ANTIGONE, MACONDO @Il respiro del pubblico festival 23: il rito collettivo del teatro

Presso il Cimitero Agli Allori ha aperto Il respiro del Pubblico Festival 23 di Cantiere Obraz ANTIGONE di Sofocle nell’adattamento del Teatro dei Borgia e al Teatro del Cestello MACONDO diretto da Silvia Mercuriali: due interessanti momenti di attivazione individuale e collettiva.
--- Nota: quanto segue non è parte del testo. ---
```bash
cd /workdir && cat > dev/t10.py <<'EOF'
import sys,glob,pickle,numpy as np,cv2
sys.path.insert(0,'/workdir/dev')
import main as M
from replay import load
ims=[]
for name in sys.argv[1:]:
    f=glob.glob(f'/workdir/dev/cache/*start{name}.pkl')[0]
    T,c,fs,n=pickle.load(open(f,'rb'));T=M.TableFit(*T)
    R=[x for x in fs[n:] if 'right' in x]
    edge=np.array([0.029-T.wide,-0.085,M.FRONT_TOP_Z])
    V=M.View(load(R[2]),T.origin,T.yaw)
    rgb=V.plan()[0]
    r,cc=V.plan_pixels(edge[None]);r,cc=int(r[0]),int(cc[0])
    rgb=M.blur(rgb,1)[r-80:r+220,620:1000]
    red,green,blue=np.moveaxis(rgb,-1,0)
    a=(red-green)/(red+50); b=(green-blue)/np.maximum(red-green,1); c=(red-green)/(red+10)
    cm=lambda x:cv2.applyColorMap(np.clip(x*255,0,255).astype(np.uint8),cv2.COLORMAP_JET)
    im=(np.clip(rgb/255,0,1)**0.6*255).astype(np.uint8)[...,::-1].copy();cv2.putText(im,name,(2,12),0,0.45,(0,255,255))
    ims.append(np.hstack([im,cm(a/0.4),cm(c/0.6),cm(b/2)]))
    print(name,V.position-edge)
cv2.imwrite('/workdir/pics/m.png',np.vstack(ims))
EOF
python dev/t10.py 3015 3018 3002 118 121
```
Di Emma Bani, Scuola di Critica Teatrale Ciuchi Mannari, Cantiere Obraz

ANTIGONE: l’incontro delle due sfere del lutto

ANTIGONE - per Il Respiro del pubblico festival ph Emilio Trambusti su concessione di Cantiere Obraz
ANTIGONE – per Il Respiro del pubblico festival ph Emilio Trambusti su concessione di Cantiere Obraz

ANTIGONE per la regia di Gianpiero Alighiero Borgia riprende l’omonima Tragedia di Antigone adattata in chiave moderna. Nella tragedia di Sofocle I due fratelli Eteocle e Polinice sono morti combattendo l’uno contro l’altro per conquistare il trono di Tebe, Creonte, loro zio, decide di seppellire solo Eteocle e di punire chiunque tenti di svolgere il rito funebre all’altro fratello. I due defunti lasciano le due sorelle Ismene e Antigone, la prima, osservante le norme imposte dallo zio, deciderà di non intervenire; Antigone invece cercherà di dare comunque sepoltura a Polinice, sfidando l’ordine del re. Il teatro dei Borgia riprende i temi della morte e della negazione del lutto, pilastri fondamentali della tragedia, e li ripropone al pubblico attraverso la lente attuale dell’emergenza sanitaria covid 19 che ha vietato le funzioni funebri. La scelta del Cimitero Agli Allori come sede della performance teatrale, la messa in scena semi- itinerante all’interno e all’esterno, l’assenza di un palco, di quinte e di sipario, contribuiscono alla rottura delle dinamiche di una performance tradizionale, favoriscono il coinvolgimento del pubblico a favore di un contatto diretto con lo spettatore. Anche l’elemento della musica coinvolge il pubblico: Elena Cotugno e Christian Di Domenico sono infatti accompagnati per tutto lo spettacolo dai musicisti Luna D’Intino (voce) e Sabino Rocciola (chitarra e voce). Anche se meno integrata a livello drammaturgico la musica sottolinea l’emozione che nasce dall’espressione attoriale, celebrando il lutto anche cantando e ballando, come da tradizione.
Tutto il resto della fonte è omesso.